Финнерти вытащил из кармана смятую пачку сигарет и предложил одну Полу, согнув ее почти под прямым углом. Пол выпрямил ее чуть дрожащими пальцами.
– У тебя мандраж? – спросил Финнерти.
– Я главный докладчик на сегодняшнем вечере.
– О-о? – Финнерти был разочарован. – А по какому поводу доклад?
– В этот день тринадцать лет назад Заводы Илиум были переданы под начало Национального Промышленного Совета.
– Как и все остальные заводы страны.
– Илиумские чуть раньше, чем остальные.
Объединение всех производственных возможностей страны под контролем единого совета произошло вскоре после того, как Финнерти, Пол и Шеферд поступили на работу в Илиум. Сделали это, исходя из потребностей военного времени. Аналогичные советы были созданы на транспорте, в сырьевой и пищевой промышленности, в связи, и все эти советы были объединены под началом отца Пола. Система эта настолько сократила непроизводительные затраты и дублирование, что ее сохранили и после войны и приводили в качестве примера немногих выгод, полученных в результате войны.
– Разве все то, что произошло за эти тринадцать лет, сделало тебя счастливым?
– Во всяком случае, здесь есть о чем поговорить. Я хочу построить свое выступление исключительно на фактах.

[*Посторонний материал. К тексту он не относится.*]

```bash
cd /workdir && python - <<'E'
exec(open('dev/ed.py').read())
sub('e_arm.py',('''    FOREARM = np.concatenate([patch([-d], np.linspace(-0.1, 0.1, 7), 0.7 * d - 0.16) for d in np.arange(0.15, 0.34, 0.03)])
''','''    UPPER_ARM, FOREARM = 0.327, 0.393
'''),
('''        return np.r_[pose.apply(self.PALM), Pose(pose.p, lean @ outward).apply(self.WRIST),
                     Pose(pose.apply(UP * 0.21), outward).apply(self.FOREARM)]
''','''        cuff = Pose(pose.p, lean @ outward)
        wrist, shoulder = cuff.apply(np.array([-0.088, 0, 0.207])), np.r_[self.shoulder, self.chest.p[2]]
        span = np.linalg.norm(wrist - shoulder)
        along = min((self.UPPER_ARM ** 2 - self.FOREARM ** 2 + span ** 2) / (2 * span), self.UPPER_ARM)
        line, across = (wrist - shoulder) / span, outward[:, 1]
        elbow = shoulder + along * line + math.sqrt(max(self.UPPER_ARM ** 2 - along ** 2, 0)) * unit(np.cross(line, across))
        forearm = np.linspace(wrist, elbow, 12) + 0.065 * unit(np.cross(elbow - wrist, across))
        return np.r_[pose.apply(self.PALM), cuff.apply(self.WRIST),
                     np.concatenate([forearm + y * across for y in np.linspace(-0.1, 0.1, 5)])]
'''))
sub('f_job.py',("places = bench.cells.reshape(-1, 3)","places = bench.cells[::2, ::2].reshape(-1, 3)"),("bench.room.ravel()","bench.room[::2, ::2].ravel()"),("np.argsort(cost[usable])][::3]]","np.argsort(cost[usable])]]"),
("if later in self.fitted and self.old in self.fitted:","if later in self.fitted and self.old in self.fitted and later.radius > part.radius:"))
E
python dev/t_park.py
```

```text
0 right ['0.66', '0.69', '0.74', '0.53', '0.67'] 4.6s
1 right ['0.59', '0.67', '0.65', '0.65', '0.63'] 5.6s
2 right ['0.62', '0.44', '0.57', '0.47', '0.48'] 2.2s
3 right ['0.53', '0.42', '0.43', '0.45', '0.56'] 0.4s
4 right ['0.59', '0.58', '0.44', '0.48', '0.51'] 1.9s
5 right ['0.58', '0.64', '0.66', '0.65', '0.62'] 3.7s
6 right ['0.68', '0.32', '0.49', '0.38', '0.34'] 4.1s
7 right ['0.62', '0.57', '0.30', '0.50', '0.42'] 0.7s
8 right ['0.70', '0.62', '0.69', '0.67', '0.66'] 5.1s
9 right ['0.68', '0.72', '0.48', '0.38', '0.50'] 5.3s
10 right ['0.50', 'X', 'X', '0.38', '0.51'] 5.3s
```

Оно не должно походить на евангельские проповеди Кронера.
Финнерти промолчал, явно не желая поддерживать разговор на эту тему.
– Забавно, – отозвался он наконец. – Я полагал, что ты должен был дойти до точки. Поэтому-то я и приехал.
Пол корчил гримасы, пытаясь застегнуть воротничок.
– Что ж, ты был недалек от истины. Уже шел разговор о том, что мне следует проконсультироваться у психиатра.
– Значит, ты уже доходишь до точки. Вот и прекрасно! Давай плюнем на этот паршивый вечер. Нам нужно поговорить.
Дверь спальни отворилась, и Анита заглянула в комнату.
– О, Эд! А кто же с Бэйером и Кронером?
– Кронер с Бэйером, а Бэйер с Кронером, – ответил Финнерти. – Закрой, пожалуйста, дверь, Анита.
– Уже пора идти в клуб.
– Это тебе пора, – сказал Финнерти. – Мы с Полом придем попозже.
– Мы отправляемся вместе и немедленно, Эд. Мы уже и так опоздали на десять минут. И ты меня не запугивай, не выйдет.
Она неуверенно улыбнулась.
– Анита, – сказал Финнерти, – если ты не проявишь уважения к мужскому уединению, я сконструирую машину, у которой будет все, что есть у тебя, но которая будет относиться к твоему мужу с уважением.